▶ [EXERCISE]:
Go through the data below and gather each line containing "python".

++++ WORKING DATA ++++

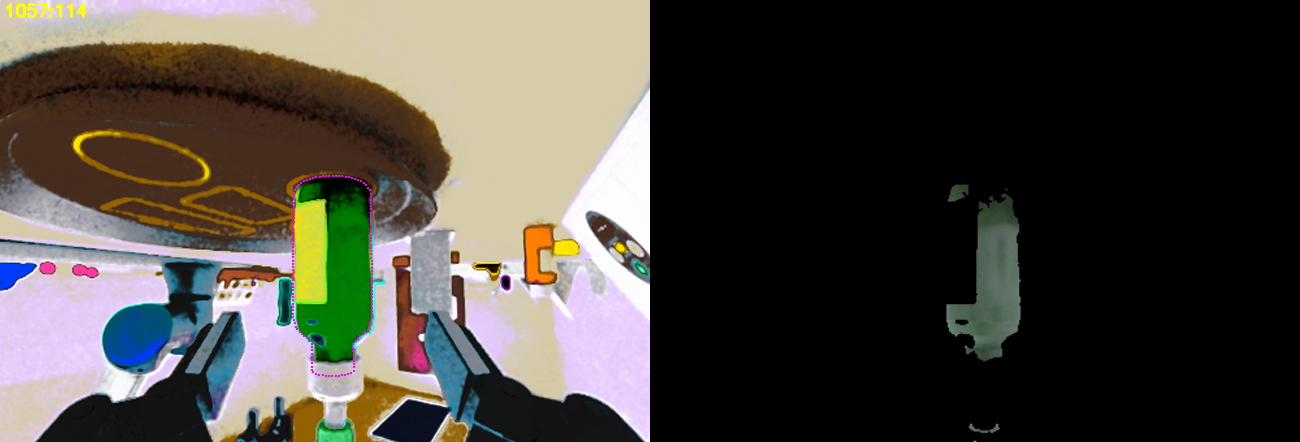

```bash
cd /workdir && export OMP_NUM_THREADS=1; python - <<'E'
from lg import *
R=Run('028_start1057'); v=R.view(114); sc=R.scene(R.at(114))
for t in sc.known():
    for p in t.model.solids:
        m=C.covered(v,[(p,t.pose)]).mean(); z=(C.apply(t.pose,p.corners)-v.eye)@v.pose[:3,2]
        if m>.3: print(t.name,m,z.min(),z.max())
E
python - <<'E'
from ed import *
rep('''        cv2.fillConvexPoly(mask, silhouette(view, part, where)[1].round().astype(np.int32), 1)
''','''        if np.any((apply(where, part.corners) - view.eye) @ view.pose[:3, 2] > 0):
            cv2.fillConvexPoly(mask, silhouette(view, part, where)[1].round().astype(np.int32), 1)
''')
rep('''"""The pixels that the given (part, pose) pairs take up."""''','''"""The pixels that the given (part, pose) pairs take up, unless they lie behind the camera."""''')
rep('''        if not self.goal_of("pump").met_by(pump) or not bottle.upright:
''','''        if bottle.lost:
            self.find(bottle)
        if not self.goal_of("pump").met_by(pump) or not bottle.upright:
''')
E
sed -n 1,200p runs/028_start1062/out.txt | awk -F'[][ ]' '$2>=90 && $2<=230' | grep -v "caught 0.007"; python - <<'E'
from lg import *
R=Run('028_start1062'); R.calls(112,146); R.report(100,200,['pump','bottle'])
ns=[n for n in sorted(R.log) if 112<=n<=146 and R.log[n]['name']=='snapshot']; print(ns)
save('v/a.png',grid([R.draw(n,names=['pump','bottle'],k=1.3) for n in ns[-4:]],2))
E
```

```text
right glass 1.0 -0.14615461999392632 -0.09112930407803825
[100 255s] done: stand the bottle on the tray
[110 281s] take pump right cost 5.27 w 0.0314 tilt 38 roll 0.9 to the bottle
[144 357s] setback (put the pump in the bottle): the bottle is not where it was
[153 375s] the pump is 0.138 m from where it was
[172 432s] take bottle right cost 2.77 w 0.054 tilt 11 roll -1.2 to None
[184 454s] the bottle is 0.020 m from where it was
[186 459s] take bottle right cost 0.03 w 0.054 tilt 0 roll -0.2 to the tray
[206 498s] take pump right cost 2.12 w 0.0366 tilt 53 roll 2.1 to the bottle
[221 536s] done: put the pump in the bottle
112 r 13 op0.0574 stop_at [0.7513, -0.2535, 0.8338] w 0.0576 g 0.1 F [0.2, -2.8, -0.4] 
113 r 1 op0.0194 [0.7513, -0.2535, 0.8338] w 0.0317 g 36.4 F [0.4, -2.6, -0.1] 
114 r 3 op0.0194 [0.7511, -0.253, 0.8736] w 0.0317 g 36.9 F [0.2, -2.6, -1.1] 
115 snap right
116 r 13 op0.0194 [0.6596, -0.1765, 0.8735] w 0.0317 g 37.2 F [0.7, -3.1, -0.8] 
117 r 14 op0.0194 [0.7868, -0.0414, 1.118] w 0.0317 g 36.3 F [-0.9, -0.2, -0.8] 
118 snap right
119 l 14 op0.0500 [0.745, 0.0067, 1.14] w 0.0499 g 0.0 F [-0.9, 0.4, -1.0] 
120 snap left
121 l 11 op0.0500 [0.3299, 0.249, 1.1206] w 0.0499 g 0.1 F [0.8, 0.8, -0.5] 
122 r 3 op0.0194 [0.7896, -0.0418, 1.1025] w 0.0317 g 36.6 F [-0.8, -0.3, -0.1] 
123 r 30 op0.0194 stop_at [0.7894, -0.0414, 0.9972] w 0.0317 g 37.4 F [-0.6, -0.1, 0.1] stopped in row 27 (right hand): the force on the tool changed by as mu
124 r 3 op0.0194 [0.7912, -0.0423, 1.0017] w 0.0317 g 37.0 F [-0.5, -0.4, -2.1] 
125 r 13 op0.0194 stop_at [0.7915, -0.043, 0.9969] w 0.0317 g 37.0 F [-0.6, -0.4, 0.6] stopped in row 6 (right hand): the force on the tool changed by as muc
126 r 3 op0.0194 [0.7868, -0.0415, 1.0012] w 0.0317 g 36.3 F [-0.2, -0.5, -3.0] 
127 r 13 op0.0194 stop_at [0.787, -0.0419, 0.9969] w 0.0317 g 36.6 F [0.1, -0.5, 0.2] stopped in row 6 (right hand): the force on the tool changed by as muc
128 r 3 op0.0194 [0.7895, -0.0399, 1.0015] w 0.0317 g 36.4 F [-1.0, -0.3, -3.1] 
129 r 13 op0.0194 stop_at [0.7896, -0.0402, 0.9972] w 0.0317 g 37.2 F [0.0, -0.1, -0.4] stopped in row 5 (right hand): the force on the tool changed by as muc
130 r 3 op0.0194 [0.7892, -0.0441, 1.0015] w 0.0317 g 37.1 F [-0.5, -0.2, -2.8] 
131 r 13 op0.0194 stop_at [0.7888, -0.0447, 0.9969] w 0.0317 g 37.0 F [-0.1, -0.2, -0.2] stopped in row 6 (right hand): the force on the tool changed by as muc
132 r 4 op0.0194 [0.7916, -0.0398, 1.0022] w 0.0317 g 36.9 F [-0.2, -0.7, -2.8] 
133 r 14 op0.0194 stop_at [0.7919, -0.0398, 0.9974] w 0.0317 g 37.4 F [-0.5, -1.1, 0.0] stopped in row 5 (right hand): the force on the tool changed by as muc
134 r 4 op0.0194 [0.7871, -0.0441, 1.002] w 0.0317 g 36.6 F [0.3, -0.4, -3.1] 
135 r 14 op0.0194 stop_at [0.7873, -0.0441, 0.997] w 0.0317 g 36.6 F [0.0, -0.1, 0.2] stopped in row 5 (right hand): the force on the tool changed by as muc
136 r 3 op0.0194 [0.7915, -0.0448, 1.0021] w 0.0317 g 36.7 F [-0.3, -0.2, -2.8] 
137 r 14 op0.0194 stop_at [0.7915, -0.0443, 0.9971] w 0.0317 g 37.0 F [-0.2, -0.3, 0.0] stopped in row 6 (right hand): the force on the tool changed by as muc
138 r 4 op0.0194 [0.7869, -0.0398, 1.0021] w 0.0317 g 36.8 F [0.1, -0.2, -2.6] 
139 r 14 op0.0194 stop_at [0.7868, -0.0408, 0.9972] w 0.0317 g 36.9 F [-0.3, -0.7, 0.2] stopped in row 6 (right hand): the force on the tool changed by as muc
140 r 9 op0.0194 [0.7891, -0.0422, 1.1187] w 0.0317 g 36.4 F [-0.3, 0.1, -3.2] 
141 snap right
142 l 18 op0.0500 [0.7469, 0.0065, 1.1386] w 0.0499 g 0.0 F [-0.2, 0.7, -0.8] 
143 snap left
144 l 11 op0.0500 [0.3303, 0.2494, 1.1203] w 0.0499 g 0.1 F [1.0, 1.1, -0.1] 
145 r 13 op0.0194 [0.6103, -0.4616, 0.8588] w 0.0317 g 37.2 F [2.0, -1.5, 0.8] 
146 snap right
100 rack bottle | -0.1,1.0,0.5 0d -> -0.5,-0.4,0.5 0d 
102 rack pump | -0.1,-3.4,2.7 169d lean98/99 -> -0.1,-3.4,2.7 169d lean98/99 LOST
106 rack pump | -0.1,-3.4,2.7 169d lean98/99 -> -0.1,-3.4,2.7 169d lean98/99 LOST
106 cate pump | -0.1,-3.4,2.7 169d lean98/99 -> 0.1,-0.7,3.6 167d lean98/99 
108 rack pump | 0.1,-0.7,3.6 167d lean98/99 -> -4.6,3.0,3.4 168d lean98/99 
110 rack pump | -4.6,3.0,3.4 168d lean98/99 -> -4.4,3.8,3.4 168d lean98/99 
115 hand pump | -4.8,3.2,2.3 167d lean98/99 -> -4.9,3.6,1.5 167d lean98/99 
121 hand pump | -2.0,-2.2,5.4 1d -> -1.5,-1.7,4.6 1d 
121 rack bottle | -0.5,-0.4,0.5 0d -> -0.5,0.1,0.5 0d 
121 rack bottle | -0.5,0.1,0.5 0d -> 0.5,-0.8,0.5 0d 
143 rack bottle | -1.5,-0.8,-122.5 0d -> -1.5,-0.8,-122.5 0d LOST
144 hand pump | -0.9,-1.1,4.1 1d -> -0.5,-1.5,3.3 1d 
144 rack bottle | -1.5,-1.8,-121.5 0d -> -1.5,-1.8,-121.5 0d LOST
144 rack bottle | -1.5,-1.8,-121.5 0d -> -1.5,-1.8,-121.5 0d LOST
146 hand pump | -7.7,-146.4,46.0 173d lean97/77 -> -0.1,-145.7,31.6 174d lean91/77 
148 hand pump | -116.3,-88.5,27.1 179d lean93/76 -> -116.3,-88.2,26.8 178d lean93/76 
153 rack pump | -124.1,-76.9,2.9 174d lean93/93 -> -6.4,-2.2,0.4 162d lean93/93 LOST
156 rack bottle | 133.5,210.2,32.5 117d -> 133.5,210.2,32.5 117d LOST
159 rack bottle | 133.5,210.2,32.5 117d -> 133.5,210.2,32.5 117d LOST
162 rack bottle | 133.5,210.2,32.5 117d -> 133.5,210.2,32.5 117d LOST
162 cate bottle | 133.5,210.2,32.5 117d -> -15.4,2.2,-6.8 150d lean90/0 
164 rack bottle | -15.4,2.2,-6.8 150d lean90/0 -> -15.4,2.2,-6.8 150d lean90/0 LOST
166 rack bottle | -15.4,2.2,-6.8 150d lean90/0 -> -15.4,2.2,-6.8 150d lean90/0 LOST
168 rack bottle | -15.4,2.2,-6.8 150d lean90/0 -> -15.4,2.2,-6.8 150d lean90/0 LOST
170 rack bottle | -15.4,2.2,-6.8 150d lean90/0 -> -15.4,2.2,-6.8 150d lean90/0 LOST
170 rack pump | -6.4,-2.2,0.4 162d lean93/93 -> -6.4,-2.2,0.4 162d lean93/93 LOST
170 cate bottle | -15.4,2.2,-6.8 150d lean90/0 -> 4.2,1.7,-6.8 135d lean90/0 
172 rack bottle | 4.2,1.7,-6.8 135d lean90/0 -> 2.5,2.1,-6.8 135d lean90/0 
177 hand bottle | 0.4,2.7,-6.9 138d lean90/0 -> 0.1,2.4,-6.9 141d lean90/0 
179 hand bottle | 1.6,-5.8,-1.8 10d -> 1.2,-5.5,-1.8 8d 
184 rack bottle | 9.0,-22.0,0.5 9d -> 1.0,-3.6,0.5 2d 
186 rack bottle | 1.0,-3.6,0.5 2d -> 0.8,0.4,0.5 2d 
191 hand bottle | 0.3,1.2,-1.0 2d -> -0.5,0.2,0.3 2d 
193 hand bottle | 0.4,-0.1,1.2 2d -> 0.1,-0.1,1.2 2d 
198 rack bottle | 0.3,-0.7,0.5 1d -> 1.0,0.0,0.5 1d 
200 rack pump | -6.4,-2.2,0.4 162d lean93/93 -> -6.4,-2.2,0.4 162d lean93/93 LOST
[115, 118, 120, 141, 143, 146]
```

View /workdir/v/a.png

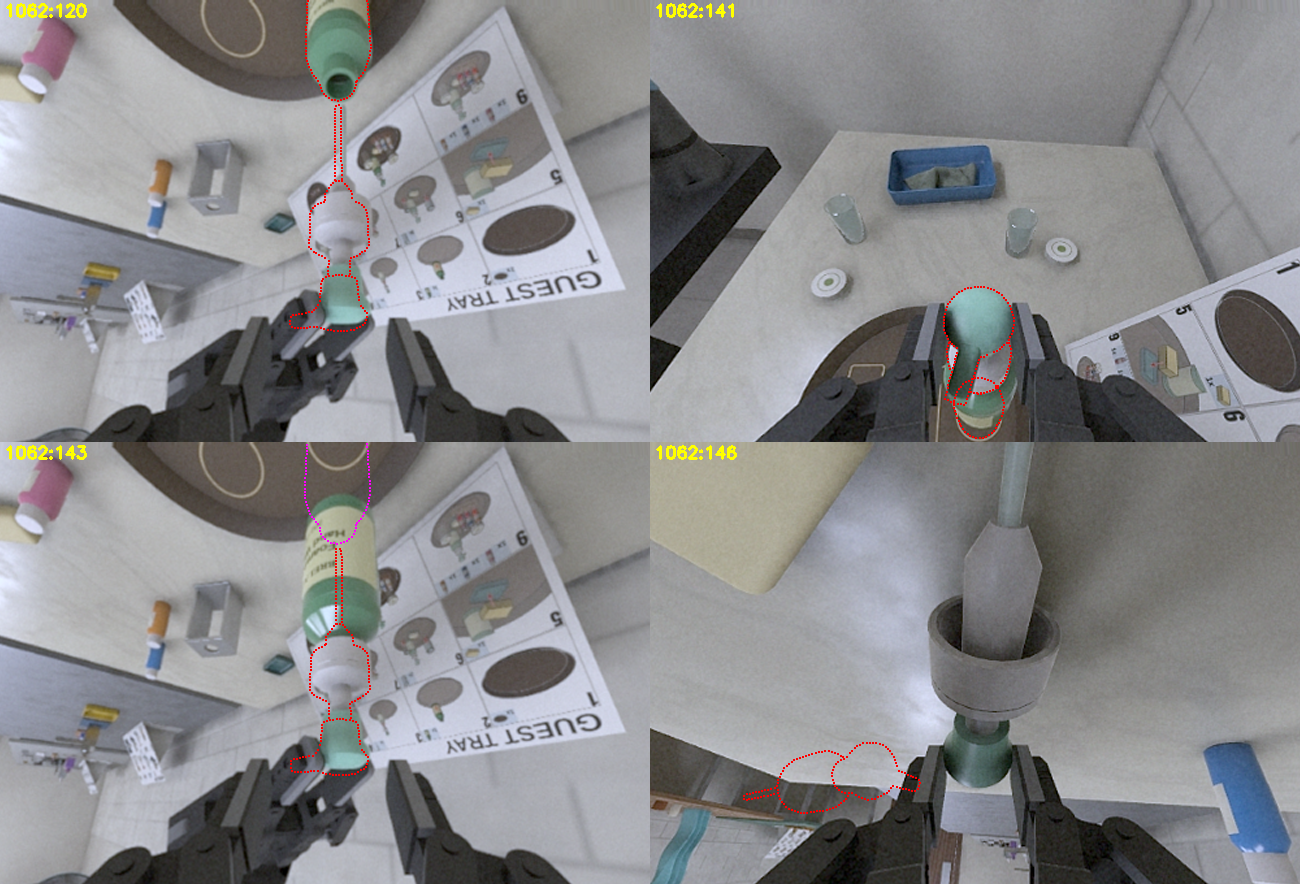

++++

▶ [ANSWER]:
cd /workdir && export OMP_NUM_THREADS=1; python - <<'E'
python - <<'E'
sed -n 1,200p runs/028_start1062/out.txt | awk -F'[][ ]' '$2>=90 && $2<=230' | grep -v "caught 0.007"; python - <<'E'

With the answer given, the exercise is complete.